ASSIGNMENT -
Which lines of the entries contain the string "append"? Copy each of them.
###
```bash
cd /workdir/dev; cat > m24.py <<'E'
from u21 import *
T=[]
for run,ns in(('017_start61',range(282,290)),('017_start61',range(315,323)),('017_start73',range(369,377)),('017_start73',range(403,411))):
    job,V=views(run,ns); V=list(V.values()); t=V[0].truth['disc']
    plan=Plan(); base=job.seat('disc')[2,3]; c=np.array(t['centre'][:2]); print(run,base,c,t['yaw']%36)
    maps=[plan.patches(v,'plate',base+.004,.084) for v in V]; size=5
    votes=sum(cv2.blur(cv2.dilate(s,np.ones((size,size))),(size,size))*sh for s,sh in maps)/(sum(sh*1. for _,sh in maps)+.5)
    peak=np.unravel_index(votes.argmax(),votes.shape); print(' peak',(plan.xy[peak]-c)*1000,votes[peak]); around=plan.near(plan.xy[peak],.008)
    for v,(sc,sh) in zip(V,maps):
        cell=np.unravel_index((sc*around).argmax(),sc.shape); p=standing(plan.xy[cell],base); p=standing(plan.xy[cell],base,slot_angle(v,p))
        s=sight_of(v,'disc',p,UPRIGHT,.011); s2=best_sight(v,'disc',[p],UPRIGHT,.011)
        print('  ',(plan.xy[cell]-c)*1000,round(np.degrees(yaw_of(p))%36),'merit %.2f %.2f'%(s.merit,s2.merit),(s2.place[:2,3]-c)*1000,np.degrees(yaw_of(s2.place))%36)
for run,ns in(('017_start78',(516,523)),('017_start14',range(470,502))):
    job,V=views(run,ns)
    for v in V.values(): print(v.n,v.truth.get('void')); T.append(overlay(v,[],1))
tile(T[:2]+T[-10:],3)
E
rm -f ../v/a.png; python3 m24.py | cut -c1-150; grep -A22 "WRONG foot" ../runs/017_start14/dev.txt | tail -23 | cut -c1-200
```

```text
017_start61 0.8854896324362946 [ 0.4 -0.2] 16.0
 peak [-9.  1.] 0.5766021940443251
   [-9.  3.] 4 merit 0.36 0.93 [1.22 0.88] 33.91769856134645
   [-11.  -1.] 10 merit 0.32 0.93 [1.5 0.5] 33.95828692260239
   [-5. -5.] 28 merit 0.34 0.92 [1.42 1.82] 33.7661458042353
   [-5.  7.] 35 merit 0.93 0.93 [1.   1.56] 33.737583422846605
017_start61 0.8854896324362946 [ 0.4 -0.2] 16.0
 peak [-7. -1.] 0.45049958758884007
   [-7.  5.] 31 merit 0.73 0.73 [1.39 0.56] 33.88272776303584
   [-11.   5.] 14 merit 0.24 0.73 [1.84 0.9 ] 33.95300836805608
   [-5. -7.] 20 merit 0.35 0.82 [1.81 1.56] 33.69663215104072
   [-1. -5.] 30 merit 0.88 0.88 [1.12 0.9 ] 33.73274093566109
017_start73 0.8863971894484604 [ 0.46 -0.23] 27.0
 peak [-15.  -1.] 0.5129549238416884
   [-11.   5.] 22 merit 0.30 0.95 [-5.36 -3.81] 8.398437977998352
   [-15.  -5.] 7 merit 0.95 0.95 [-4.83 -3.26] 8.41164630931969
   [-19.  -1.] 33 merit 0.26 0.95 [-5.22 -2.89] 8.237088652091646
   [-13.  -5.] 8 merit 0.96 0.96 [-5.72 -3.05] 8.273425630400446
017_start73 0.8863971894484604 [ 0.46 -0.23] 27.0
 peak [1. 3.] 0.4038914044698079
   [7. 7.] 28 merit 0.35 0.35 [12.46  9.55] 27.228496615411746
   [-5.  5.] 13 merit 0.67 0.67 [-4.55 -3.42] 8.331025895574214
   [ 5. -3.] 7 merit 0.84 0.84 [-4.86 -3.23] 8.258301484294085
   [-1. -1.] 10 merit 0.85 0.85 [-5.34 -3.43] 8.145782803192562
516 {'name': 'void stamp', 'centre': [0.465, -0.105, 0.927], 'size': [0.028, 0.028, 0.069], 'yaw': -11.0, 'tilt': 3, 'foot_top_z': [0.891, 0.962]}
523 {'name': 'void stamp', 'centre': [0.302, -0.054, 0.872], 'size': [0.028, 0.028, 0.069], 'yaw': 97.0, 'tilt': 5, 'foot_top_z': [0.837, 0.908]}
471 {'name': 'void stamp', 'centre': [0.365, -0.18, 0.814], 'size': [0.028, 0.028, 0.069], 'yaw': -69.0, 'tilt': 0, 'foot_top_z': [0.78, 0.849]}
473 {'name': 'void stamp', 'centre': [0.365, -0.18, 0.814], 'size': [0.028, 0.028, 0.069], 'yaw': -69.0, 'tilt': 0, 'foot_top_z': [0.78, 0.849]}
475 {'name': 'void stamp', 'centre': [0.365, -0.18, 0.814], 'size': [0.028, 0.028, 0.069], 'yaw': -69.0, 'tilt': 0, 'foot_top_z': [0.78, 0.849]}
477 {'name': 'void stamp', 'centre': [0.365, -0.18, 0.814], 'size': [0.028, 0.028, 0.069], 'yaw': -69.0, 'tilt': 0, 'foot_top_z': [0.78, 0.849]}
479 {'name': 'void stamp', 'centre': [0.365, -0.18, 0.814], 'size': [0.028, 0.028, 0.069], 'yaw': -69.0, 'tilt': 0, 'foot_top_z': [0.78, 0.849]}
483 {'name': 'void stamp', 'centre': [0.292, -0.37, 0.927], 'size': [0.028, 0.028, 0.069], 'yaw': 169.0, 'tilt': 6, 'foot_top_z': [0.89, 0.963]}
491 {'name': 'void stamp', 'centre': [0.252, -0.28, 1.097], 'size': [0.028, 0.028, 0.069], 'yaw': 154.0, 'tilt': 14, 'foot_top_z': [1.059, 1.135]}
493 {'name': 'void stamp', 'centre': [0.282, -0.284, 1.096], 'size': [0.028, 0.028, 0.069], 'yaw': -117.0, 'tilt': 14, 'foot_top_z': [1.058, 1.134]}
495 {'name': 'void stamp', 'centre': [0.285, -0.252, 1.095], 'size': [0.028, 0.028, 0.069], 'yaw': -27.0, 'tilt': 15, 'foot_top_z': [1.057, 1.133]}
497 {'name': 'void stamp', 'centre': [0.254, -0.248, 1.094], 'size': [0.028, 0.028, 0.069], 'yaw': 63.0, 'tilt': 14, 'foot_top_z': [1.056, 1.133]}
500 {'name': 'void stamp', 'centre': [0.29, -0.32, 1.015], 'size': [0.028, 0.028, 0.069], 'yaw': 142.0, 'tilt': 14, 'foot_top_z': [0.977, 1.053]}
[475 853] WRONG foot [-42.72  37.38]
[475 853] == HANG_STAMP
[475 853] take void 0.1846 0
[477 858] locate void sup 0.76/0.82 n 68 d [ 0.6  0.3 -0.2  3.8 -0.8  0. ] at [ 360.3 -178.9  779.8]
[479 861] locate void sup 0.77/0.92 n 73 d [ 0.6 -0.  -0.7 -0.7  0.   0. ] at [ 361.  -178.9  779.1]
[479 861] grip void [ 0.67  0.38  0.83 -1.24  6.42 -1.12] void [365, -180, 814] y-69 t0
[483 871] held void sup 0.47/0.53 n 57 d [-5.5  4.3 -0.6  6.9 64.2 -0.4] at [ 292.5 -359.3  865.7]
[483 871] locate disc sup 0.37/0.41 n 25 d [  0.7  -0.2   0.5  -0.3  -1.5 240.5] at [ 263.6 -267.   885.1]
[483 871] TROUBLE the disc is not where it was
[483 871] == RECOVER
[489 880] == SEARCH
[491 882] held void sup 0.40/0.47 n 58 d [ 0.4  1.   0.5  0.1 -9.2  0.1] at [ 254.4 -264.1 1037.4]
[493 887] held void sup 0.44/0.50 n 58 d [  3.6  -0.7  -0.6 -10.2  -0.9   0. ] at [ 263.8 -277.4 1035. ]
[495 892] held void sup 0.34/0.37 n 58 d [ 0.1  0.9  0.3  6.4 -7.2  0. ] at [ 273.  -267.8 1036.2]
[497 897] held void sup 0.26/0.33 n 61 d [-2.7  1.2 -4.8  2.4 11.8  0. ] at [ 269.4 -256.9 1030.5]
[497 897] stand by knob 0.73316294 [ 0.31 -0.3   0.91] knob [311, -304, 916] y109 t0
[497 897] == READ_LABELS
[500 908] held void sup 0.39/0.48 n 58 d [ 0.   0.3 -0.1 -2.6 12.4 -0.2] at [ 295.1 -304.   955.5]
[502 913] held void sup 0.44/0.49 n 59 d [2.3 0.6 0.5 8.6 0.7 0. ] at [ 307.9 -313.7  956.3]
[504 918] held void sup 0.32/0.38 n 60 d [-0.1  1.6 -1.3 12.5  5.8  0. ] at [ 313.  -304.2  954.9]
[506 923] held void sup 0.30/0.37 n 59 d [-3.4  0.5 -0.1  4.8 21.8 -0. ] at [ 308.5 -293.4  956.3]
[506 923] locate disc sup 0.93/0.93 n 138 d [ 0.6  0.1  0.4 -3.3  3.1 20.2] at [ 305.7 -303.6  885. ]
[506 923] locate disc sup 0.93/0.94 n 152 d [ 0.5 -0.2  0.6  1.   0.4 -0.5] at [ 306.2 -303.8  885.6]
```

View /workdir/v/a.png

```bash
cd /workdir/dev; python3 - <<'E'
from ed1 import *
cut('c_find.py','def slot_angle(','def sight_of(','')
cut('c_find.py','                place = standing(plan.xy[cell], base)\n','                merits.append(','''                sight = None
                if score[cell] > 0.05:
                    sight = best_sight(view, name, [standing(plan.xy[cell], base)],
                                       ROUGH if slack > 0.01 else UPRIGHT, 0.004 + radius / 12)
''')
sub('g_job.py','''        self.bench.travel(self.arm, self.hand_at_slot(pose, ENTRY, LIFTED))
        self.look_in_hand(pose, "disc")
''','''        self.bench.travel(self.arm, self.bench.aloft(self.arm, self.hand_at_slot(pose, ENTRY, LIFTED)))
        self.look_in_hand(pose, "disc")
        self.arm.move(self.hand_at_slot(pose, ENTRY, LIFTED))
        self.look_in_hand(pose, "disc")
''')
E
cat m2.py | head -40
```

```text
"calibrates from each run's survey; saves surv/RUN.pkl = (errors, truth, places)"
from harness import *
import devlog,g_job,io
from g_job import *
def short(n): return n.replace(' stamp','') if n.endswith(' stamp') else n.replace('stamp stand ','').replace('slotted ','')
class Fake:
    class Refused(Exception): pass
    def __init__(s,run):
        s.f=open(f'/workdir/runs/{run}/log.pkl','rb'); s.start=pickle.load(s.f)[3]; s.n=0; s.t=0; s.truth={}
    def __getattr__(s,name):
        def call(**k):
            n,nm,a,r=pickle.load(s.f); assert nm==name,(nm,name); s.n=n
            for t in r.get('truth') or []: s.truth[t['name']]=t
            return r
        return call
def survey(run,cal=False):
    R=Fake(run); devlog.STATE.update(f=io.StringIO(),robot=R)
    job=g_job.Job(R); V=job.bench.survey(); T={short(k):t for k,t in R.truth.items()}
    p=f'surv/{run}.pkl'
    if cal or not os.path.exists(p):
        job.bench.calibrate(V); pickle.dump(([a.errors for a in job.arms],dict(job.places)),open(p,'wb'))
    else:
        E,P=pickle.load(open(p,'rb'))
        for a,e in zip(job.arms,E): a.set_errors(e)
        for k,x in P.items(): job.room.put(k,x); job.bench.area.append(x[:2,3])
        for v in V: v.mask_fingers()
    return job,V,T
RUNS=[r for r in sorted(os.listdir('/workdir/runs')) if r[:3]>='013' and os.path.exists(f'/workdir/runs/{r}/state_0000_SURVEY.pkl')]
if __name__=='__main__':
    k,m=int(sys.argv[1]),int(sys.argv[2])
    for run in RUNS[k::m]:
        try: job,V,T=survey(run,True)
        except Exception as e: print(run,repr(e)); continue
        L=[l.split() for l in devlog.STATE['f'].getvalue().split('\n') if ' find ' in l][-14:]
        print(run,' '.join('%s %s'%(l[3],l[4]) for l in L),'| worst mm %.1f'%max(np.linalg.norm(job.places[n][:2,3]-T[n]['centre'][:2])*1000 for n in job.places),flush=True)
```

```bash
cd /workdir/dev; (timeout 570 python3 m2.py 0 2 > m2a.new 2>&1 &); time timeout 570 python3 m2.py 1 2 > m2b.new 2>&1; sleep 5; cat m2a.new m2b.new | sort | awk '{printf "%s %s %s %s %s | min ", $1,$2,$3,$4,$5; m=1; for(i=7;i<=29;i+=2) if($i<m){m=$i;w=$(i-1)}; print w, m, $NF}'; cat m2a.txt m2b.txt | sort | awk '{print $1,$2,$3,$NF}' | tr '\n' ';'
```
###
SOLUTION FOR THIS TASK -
    for v in V.values(): print(v.n,v.truth.get('void')); T.append(overlay(v,[],1))
cut('c_find.py','                place = standing(plan.xy[cell], base)\n','                merits.append(','''                sight = None
        for k,x in P.items(): job.room.put(k,x); job.bench.area.append(x[:2,3])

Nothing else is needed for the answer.